Giles tried to stick to the truth without giving away anything important. “Well, Arizona,” he started. But the greedy man pounced; he hadn’t known “Arizona.” The map was a world map. And, Giles realized, kicking himself, Ed wouldn’t have known the rock in the sky was anywhere on Earth.

The others in the room stopped their conversation. Giles’s heart leaped: one them, a woman in a white lab coat, had long black hair.

“Where exactly?!” Killington (Giles couldn’t help thinking of him as Killington) puffed nauseating breath.

“Well, in the desert –”

“Of course in the desert, are you attempting a joke?!”
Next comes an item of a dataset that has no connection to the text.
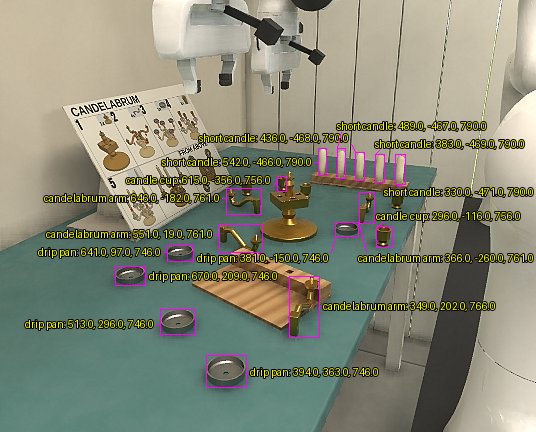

Why had the man known desert but not where in the world?

The others edged out of the room, trying not to walk conspicuously fast. The woman with the black hair stayed.

“It was a mineral springs, a retreat center.” What was safe to say? Giles tried to disappear into Robby the journalist. “Sir, could you give me any idea what…”

What I should have looked for, he’d been going to say but the narrowing eyes warned him. “What details would be most useful?”

Killington went calm. “A retreat center? And you would have known this because, perhaps, a retreat was in progress?” The wildcat thrummed.

“Yes, I suppose—”

“Got it!”

Killington slammed him on his aching back. “You’ve earned that bonus, Begley,” he roared, and rushed from the room.